In this loaf of bread you are given clearly to understand how much you should love unity. I mean, was that loaf made from one grain? Weren’t there many grains of wheat? But before they came into the loaf they were all separate; they were joined together by means of water after a certain amount of pounding and crushing. Unless wheat is ground, after all, and moistened with water, it can’t possibly get into this shape which is called bread. In the same way you too were being ground and pounded, as it were, by the humbling of fasting and the sacrament of exorcism. Then came baptism, and you were, in a manner of speaking, moistened with water in order to be shaped into bread. But it’s not yet bread without fire to bake it. So what does fire represent? That’s the chrism, the anointing. Oil, the fire-feeder, you see, is the sacrament of the Holy Spirit.
The simply materials of nature signify and enable people to grab hold of meaning in this world and allow us to see ourselves reflected in the simplest products of a bountiful earth. As with Christ’s parables, we discover God not in majesty, high thoughts, or mystical vision but in the ordinary stuff of the earth. The same grain that brought scattered humanity together to form civilization now brings scattered humanity together to be formed by God.
Yesterday after the 11 am service here at the Cathedral, Sarah and I were invited to lunch at the home of a member of our Cathedral community. It was the first proper sunny, spring-like day of 2018, and so also a day when it’s especially delightful to enjoy the company of others.
And what a lovely meal it was. Our host had invited to old friends of her’s over as well. Wine was served with nibbles and then we gathered at her kitchen table in her lovely old terraced home for a delicious lunch of chicken in a cream sauce with potatoes, leeks, carrots, and green veg all finished off with a lemon tart. Conversations flowed easily and ranged over everything from my broken ankle to travel literature about Persia and Russia. I returned home in a happy glow to a very pleasant, post-prandial nap.
In some ways, there was nothing remarkable about this experience. Almost everyone has similar experiences on a regular basis. Be it in our homes or at restaurants, there’s little more enjoyable than to gather with friends over a good meal. Good food and good company are, as they say, good for the soul.
At the same time, there’s much about such meals that is remarkable–only we take it for granted. Let’s look at the essential ingredients of a good meal like this:
There are undoubtedly many more essential ingredients for meals like this. But these, at least, all share a timeless character. Human beings have always gathered for meals. Our’s was only a more genteel version of community meals shared by our ancient ancestors around their campfires. Such neighbourly meals also transcend particular cultures since they’re ubiquitous–every culture has it’s version. Indeed, most of them weave such meals into the fabric of their own culture. They are, if you will, where we are most culturally ourselves.

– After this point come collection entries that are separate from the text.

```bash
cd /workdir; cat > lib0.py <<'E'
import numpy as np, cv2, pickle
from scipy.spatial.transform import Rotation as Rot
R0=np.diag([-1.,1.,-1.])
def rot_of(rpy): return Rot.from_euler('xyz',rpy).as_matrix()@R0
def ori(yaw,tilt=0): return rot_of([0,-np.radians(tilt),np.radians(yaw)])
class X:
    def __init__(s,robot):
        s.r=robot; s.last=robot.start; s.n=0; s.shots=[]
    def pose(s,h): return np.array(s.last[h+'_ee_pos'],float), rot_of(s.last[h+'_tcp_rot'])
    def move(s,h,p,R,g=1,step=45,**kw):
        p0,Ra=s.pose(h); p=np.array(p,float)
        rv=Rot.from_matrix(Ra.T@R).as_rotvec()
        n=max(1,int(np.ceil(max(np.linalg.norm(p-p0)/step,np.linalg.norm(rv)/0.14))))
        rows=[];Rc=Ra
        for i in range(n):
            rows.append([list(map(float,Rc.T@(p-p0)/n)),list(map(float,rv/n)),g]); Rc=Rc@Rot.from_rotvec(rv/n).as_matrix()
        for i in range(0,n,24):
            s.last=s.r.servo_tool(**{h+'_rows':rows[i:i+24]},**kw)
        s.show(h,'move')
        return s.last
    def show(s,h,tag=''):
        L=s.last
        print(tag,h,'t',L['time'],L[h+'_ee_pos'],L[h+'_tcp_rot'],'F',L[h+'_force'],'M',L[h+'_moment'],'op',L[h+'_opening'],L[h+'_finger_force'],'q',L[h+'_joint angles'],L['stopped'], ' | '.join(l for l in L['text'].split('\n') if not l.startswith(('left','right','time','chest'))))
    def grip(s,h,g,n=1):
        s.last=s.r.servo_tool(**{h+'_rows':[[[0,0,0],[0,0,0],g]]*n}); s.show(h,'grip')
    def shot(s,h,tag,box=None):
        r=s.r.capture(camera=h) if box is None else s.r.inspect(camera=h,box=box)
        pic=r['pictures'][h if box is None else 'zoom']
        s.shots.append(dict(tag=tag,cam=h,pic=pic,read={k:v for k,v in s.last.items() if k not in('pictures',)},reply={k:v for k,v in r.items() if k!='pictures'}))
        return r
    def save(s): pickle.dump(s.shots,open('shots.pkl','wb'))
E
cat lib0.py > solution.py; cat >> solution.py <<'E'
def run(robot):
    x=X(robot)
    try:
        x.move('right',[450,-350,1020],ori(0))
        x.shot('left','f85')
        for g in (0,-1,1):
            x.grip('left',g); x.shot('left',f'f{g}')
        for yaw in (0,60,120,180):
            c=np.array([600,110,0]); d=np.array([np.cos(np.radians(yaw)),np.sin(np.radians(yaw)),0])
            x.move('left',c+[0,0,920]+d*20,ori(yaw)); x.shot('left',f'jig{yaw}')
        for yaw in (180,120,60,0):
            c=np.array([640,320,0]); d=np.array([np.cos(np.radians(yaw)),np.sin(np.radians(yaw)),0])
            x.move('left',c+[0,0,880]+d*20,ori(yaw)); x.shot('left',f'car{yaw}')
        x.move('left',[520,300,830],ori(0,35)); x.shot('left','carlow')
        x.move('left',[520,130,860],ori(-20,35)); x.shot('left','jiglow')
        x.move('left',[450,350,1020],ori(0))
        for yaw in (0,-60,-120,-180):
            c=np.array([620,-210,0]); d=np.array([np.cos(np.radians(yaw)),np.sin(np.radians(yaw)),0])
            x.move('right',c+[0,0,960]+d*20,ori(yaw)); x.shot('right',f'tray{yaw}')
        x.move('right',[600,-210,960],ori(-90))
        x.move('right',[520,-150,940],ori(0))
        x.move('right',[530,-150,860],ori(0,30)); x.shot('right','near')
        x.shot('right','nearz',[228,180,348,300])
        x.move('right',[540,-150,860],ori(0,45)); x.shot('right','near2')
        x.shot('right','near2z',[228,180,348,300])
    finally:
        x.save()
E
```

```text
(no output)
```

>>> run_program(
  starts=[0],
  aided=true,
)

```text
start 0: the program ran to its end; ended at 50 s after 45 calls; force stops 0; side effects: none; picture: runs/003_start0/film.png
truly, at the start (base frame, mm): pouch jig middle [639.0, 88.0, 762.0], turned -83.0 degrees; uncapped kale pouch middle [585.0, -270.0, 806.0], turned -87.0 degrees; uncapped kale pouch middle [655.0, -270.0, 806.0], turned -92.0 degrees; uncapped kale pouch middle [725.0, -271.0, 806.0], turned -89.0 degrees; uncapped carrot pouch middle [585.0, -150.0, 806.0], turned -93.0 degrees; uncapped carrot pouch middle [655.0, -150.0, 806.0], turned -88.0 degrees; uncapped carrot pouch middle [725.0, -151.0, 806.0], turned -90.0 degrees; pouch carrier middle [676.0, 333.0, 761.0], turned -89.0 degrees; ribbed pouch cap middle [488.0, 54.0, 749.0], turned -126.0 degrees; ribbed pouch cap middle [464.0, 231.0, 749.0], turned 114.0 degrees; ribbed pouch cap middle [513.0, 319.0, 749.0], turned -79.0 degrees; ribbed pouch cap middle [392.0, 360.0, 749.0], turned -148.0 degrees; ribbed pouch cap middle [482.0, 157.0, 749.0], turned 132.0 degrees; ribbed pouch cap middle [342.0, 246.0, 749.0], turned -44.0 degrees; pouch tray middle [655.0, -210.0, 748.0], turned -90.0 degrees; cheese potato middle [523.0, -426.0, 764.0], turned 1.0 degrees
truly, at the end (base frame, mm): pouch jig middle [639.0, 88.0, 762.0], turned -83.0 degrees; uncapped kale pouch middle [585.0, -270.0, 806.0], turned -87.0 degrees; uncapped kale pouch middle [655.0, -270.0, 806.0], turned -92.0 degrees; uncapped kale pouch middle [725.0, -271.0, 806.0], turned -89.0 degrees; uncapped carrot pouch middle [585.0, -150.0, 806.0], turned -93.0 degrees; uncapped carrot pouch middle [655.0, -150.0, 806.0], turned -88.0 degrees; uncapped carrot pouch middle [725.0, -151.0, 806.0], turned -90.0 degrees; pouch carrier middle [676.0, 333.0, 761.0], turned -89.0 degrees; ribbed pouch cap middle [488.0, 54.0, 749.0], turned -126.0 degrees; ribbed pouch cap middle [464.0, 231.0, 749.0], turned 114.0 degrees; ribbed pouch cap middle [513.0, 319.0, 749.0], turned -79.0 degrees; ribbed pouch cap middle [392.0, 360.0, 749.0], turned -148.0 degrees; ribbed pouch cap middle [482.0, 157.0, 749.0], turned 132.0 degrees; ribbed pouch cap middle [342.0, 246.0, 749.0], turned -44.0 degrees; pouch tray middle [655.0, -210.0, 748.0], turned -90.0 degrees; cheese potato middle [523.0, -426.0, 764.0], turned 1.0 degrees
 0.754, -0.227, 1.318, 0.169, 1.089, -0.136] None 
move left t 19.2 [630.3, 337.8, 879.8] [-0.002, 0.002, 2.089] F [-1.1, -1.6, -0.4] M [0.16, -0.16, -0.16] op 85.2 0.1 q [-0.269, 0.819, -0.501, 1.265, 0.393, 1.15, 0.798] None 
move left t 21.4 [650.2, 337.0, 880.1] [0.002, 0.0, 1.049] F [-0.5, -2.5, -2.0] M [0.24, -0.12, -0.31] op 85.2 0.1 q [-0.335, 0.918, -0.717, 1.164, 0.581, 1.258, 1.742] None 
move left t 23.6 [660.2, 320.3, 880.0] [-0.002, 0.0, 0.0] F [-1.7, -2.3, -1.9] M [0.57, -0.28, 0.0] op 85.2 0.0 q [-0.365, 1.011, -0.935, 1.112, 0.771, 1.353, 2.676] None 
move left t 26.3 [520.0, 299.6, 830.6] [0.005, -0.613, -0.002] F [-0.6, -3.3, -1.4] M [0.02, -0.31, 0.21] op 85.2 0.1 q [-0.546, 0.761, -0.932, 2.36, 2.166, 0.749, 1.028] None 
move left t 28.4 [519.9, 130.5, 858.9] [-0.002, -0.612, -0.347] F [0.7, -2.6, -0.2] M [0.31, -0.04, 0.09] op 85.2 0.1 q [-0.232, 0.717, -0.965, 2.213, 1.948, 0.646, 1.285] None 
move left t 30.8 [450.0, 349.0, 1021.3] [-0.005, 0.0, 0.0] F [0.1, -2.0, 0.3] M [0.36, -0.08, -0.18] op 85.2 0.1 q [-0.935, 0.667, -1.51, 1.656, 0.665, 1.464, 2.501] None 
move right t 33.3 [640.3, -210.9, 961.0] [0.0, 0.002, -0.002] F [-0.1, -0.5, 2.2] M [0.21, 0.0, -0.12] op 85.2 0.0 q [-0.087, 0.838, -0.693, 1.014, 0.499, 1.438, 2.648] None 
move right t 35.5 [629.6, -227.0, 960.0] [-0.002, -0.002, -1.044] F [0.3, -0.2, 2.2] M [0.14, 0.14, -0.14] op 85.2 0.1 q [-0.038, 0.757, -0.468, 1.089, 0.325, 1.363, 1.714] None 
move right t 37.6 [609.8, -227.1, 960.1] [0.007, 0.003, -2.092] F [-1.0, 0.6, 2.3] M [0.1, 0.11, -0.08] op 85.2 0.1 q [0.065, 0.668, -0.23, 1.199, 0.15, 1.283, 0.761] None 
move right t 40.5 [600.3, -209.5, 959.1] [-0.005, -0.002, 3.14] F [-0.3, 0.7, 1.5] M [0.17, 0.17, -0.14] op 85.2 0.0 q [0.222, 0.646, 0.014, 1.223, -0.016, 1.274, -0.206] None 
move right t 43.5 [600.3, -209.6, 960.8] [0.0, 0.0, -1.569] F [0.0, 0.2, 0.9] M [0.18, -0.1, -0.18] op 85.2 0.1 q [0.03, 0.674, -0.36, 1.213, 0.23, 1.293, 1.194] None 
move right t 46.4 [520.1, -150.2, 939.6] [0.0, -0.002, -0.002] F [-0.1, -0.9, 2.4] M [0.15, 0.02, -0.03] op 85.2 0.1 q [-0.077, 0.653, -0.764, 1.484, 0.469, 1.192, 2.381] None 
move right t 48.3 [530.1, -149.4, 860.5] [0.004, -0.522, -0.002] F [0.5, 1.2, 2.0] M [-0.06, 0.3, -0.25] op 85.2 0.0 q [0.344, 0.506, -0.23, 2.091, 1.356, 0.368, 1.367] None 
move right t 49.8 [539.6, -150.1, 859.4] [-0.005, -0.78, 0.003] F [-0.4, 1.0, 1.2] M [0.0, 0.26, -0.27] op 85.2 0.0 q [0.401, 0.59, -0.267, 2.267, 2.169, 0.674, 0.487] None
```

Almost everything that made the meal a success is also something that evokes neighbourliness. The care, attention, vulnerability, commitment, delight, and even timelessness found in the meal are also needed for our being good neighbours with each other. If we don’t take the time to meet and get to know those bound to us by geography, we’ll never really be at home where we live. Throughout history, this is what it has meant to be at home, to belong in a place where we dwell and among people we didn’t choose. The meal is thus a microcosm of our local society; a kind of ritual that elucidates our belonging to one another. In a sense, from the dinner table springs everything else.
Perhaps it’s no mere coincidence that fast food is emblematic of our consumer culture.
By contrast, food that has been lovingly prepared reminds us that neighbourliness includes the natural world. Little connects us more to the ‘bountiful earth’ than our delight in cooking, a delight which abounds when done for others. This is why we can’t really replicate such meals by gathering at a fast food restaurant; even ordering take away to be eaten together at a home evokes a different atmosphere. There’s a mysterious link between the care given to preparing the meal and the enjoyment of the company around the table; it’s a link built out of affection and gratitude.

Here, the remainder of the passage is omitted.